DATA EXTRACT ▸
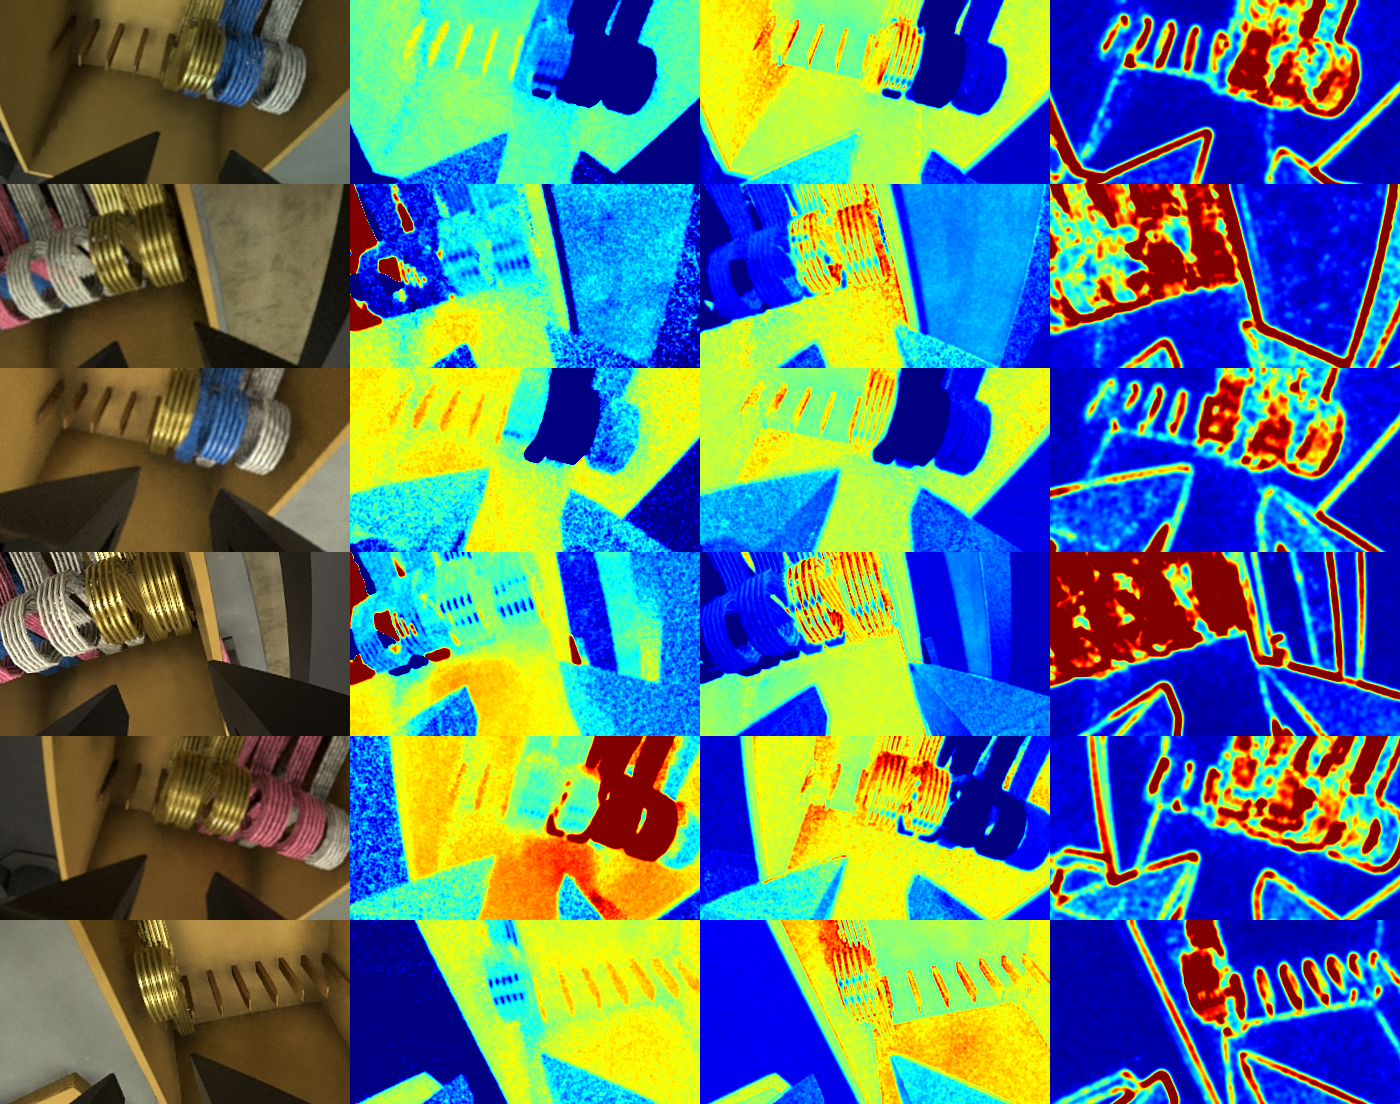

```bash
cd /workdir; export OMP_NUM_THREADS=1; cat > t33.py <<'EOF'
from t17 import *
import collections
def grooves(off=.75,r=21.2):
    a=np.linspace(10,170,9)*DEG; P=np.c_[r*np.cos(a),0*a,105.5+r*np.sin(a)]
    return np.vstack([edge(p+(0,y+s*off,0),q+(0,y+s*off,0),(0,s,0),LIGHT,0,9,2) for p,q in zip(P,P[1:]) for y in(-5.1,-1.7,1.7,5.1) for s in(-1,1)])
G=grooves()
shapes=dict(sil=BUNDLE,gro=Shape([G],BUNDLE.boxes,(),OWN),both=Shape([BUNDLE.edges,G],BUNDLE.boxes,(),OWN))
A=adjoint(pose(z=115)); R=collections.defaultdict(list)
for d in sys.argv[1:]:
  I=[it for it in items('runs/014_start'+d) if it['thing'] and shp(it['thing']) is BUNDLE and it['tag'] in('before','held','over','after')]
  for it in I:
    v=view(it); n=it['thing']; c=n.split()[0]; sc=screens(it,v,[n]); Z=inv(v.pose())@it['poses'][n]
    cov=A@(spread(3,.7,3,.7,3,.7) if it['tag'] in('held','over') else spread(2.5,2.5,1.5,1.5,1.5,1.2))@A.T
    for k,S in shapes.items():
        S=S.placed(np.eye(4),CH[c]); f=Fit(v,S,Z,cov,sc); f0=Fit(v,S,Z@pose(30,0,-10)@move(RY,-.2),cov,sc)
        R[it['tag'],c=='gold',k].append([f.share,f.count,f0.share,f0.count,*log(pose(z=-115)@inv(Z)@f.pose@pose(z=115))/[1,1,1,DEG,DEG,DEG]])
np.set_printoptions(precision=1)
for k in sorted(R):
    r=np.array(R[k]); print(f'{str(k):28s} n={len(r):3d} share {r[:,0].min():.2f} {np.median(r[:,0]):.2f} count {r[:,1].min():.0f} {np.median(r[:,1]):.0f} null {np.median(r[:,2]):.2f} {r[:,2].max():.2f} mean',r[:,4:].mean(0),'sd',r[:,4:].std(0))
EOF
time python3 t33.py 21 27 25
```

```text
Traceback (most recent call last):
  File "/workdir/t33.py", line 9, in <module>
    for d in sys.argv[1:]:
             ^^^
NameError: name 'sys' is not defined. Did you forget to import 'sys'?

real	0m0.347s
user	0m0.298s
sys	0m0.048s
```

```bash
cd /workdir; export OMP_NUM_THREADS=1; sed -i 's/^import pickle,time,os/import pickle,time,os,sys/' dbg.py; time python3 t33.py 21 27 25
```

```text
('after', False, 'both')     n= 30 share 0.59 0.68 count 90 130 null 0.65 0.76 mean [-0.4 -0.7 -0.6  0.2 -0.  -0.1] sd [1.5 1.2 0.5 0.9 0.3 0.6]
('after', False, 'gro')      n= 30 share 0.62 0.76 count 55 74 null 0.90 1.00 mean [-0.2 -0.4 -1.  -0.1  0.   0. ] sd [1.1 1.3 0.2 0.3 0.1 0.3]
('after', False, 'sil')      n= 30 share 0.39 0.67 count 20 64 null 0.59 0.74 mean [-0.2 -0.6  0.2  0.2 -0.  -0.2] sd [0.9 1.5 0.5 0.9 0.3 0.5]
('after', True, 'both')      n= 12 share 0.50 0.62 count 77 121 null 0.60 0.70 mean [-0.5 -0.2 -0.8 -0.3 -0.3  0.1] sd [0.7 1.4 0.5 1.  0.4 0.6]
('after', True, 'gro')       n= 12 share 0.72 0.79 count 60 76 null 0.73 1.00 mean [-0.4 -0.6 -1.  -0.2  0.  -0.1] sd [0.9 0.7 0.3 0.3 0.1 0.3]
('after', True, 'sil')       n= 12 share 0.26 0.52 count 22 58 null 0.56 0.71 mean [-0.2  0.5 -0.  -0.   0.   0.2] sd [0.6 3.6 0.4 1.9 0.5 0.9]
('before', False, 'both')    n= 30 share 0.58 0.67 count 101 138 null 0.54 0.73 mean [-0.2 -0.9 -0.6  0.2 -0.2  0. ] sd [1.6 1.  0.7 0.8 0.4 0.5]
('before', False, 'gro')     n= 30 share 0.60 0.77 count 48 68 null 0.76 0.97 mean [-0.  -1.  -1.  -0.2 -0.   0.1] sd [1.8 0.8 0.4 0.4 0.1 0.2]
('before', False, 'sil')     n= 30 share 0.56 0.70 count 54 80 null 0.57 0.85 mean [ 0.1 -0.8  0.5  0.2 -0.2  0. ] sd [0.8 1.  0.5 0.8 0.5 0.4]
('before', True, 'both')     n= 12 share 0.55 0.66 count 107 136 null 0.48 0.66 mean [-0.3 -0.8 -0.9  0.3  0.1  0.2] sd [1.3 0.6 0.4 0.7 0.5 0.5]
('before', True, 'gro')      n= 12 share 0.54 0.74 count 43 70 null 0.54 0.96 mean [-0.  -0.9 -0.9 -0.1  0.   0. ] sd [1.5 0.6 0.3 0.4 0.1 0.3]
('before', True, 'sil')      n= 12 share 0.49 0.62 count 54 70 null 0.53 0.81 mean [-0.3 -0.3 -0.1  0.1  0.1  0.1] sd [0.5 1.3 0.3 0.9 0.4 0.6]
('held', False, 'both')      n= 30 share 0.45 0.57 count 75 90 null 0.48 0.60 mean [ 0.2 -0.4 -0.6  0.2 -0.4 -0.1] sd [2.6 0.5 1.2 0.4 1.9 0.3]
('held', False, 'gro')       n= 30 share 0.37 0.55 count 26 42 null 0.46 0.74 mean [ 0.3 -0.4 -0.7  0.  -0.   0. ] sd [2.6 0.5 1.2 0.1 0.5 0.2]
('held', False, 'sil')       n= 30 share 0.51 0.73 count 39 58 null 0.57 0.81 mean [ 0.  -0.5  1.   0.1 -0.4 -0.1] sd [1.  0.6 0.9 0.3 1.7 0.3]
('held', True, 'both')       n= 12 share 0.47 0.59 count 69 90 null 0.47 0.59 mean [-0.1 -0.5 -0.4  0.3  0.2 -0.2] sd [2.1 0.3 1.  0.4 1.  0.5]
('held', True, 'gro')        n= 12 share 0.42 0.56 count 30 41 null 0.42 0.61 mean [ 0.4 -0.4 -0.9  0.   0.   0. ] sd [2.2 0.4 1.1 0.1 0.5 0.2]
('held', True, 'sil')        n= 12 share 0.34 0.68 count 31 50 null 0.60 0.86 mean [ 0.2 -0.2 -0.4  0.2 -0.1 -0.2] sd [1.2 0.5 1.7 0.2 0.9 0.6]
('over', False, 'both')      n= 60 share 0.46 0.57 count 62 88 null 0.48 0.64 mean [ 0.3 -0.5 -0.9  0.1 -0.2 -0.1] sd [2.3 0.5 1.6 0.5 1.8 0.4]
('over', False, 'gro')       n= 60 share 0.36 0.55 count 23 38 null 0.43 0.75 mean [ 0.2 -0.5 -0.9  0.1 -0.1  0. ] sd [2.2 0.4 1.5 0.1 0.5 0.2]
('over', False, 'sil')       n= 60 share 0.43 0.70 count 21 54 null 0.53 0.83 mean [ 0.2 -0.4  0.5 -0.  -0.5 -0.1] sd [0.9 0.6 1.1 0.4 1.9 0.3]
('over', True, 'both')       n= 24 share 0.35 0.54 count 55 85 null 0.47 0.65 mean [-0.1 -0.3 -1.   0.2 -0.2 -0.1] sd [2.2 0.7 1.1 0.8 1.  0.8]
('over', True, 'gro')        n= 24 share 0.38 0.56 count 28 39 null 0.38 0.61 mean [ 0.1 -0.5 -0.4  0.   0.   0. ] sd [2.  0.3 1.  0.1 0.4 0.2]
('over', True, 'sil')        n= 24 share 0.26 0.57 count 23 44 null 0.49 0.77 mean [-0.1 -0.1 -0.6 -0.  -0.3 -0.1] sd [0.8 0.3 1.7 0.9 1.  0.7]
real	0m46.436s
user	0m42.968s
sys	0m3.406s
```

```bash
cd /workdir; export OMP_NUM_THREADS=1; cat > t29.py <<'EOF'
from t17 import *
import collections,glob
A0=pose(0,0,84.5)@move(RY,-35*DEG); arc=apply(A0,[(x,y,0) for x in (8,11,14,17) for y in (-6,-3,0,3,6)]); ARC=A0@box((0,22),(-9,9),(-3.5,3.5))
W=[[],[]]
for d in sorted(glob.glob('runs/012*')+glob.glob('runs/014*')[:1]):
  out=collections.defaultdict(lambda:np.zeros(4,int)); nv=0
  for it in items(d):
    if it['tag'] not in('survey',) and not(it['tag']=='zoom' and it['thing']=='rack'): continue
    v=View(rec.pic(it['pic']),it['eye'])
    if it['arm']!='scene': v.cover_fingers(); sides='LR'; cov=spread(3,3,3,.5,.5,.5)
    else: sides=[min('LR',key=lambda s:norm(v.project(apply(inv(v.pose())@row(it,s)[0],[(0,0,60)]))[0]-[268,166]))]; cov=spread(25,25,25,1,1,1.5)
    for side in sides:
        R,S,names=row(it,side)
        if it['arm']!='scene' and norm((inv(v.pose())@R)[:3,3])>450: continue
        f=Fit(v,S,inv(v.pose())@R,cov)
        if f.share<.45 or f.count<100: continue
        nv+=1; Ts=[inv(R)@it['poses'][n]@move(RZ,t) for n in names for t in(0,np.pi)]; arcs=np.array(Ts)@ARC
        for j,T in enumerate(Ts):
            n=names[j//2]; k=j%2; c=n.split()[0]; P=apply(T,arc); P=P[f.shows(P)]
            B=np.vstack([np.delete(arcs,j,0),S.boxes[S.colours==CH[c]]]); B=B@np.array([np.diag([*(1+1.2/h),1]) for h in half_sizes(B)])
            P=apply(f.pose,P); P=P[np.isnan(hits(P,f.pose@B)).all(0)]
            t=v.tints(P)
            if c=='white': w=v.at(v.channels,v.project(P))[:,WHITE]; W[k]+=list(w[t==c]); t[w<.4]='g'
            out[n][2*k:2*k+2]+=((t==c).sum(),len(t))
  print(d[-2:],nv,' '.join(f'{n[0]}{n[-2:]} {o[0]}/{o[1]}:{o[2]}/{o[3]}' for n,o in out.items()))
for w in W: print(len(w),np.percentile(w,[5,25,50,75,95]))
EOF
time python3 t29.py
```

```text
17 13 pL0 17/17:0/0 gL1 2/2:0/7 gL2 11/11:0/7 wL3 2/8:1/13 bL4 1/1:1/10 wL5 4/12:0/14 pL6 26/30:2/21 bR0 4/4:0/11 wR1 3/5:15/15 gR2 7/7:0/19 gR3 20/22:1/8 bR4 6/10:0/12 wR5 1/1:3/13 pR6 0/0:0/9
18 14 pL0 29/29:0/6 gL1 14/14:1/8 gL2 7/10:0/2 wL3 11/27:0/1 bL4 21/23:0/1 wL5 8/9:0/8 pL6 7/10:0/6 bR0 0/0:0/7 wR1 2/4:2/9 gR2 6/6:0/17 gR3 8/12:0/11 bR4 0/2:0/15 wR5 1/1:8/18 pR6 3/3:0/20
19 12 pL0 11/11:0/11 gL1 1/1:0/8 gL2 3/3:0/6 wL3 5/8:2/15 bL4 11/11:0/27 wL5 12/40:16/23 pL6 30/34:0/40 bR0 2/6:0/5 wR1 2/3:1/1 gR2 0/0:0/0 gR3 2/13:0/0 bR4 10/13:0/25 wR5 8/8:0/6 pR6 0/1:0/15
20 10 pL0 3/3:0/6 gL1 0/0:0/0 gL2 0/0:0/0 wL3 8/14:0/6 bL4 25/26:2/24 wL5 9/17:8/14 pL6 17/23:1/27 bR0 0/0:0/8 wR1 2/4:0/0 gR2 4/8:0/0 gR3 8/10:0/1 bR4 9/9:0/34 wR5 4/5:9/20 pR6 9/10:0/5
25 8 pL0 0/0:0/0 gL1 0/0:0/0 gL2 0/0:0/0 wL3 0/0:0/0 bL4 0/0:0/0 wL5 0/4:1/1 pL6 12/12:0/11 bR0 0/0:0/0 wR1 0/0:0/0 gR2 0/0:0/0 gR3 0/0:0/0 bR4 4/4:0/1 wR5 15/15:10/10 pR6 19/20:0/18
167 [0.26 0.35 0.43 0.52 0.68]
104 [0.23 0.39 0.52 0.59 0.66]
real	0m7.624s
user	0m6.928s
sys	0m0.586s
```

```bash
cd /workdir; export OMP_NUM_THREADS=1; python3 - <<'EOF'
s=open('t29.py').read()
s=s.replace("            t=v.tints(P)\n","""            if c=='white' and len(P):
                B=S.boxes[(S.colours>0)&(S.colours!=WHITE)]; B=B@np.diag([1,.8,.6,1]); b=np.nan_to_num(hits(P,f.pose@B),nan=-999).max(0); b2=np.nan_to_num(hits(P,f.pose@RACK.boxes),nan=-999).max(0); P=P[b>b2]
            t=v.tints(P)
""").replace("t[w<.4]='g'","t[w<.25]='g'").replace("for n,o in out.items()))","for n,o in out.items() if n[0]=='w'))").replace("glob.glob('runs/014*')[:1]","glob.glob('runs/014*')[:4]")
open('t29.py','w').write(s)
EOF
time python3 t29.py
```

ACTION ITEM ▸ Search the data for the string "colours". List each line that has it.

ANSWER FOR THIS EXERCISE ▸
            B=np.vstack([np.delete(arcs,j,0),S.boxes[S.colours==CH[c]]]); B=B@np.array([np.diag([*(1+1.2/h),1]) for h in half_sizes(B)])
                B=S.boxes[(S.colours>0)&(S.colours!=WHITE)]; B=B@np.diag([1,.8,.6,1]); b=np.nan_to_num(hits(P,f.pose@B),nan=-999).max(0); b2=np.nan_to_num(hits(P,f.pose@RACK.boxes),nan=-999).max(0); P=P[b>b2]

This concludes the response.